Best papers awards in Computer Science of 2018

2018 has finished with a lot of innovations. It brought a lot of awards for papers about several disciplines of Computer Science at different conferences this year. Here we have the abstract of some of them:

  • Memory-Augmented Monte Carlo Tree Search

    This paper proposes and evaluates Memory-Augmented Monte Carlo Tree Search (M-MCTS), which provides a new approach to exploit generalization in online realtime search. The key idea of M-MCTS is to incorporate MCTS with a memory structure, where each entry contains information of a particular state. This memory is used to generate an approximate value estimation by combining the estimations of similar states. We show that the memory based value approximation is better than the vanilla Monte Carlo estimation with high probability under mild conditions. We evaluate M-MCTS in the game of Go. Experimental results show that MMCTS outperforms the original MCTS with the same number of simulations.

  • Finding Syntax in Human Encephalography with Beam Search

    Recurrent neural network grammars (RNNGs) are generative models of (tree,string) pairs that rely on neural networks to evaluate derivational choices. Parsing with them using beam search yields a variety of incremental complexity metrics such as word surprisal and parser action count. When used as regressors against human electrophysiological responses to naturalistic text, they derive two amplitude effects: an early peak and a P600-like later peak. By contrast, a non-syntactic neural language model yields no reliable effects. Model comparisons attribute the early peak to syntactic composition within the RNNG. This pattern of results recommends the RNNG+beam search combination as a mechanistic model of the syntactic processing that occurs during normal human language comprehension.

  • Voice Interfaces in Everyday Life

    Voice User Interfaces (VUIs) are becoming ubiquitously available, being embedded both into everyday mobility via smartphones, and into the life of the home via ‘assistant’ devices.

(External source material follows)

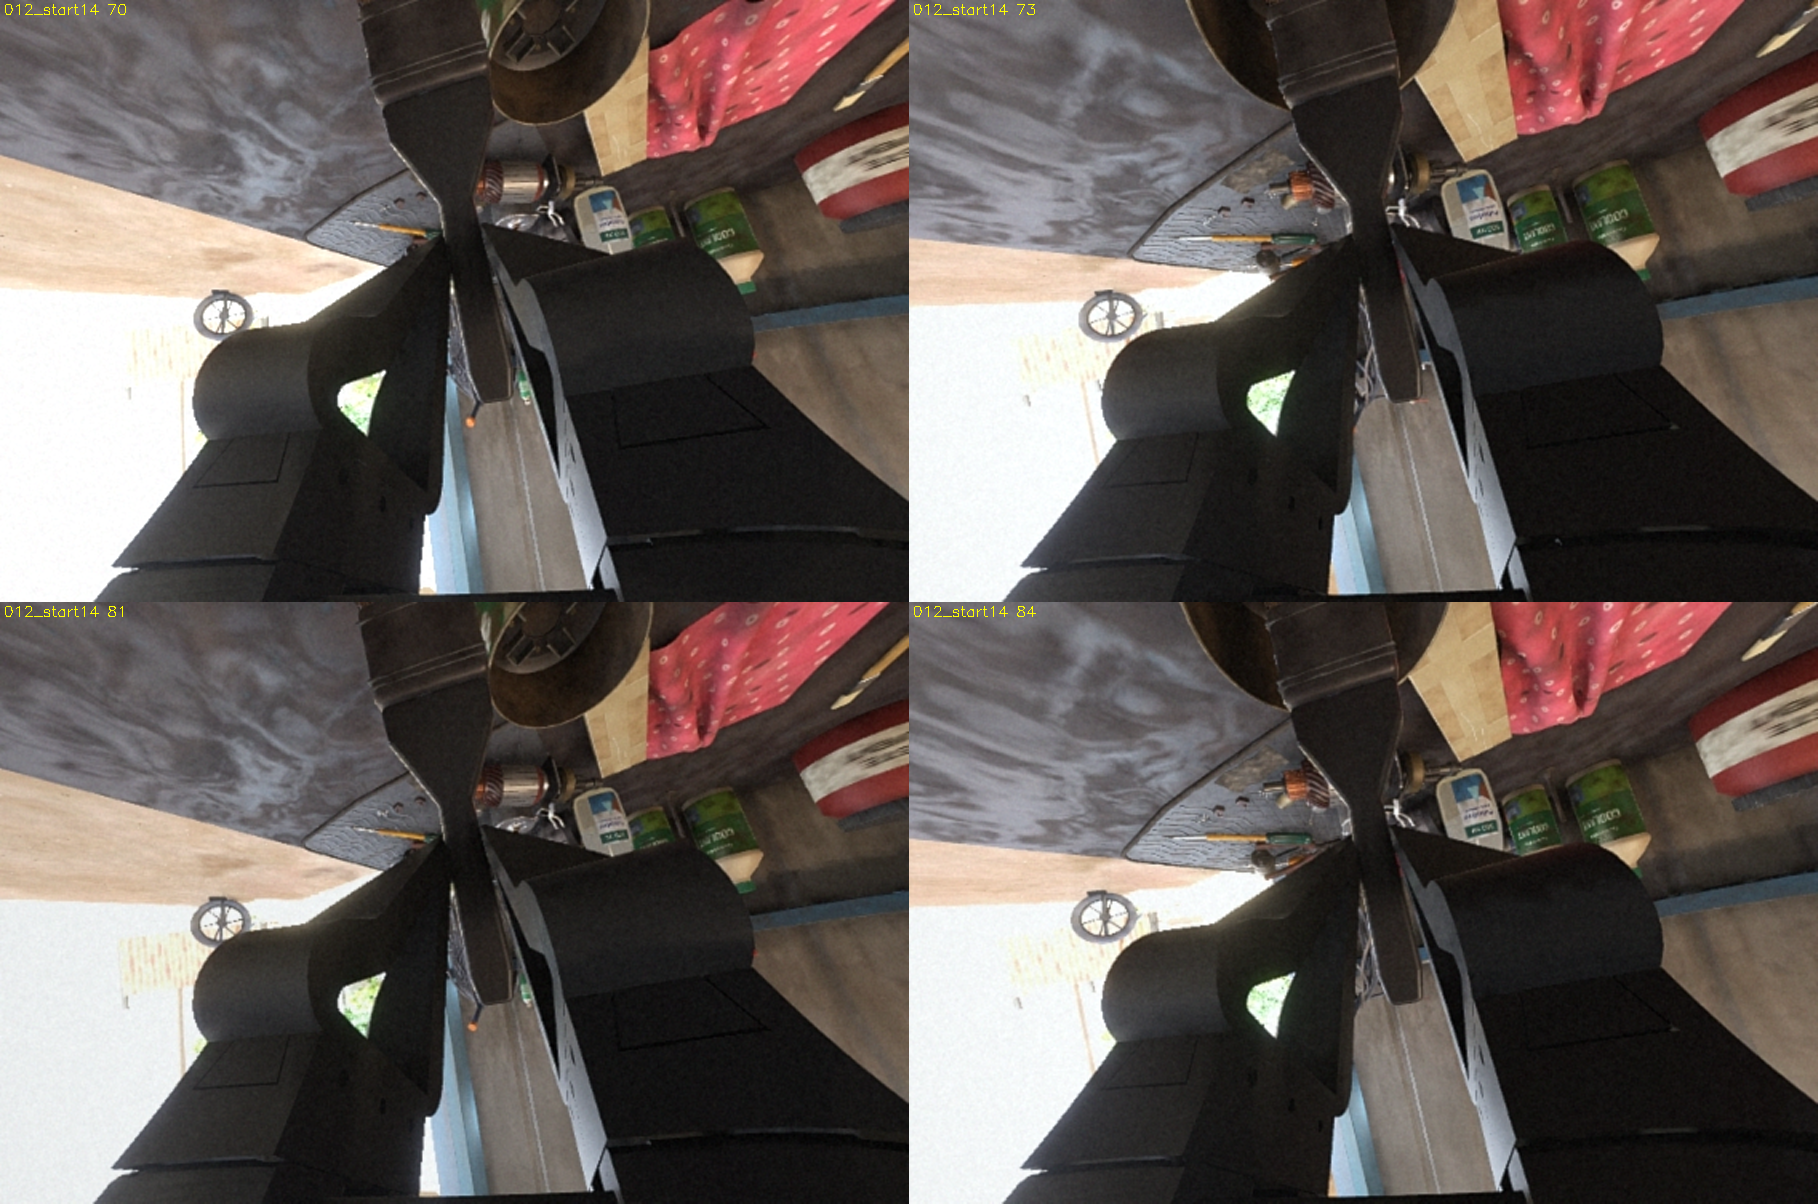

Yet, exactly how users of such devices practically thread that use into their everyday social interactions remains underexplored. By collecting and studying audio data from month-long deployments of the Amazon Echo in participants’ homes-informed by ethnomethodology and conversation analysis-our study documents the methodical practices of VUI users, and how that use is accomplished in the complex social life of the home. Data we present shows how the device is made accountable to and embedded into conversational settings like family dinners where various simultaneous activities are being achieved. We discuss how the VUI is finely coordinated with the sequential organisation of talk. Finally, we locate implications for the accountability of VUI interaction, request and response design, and raise conceptual challenges to the notion of designing ‘conversational’ interfaces.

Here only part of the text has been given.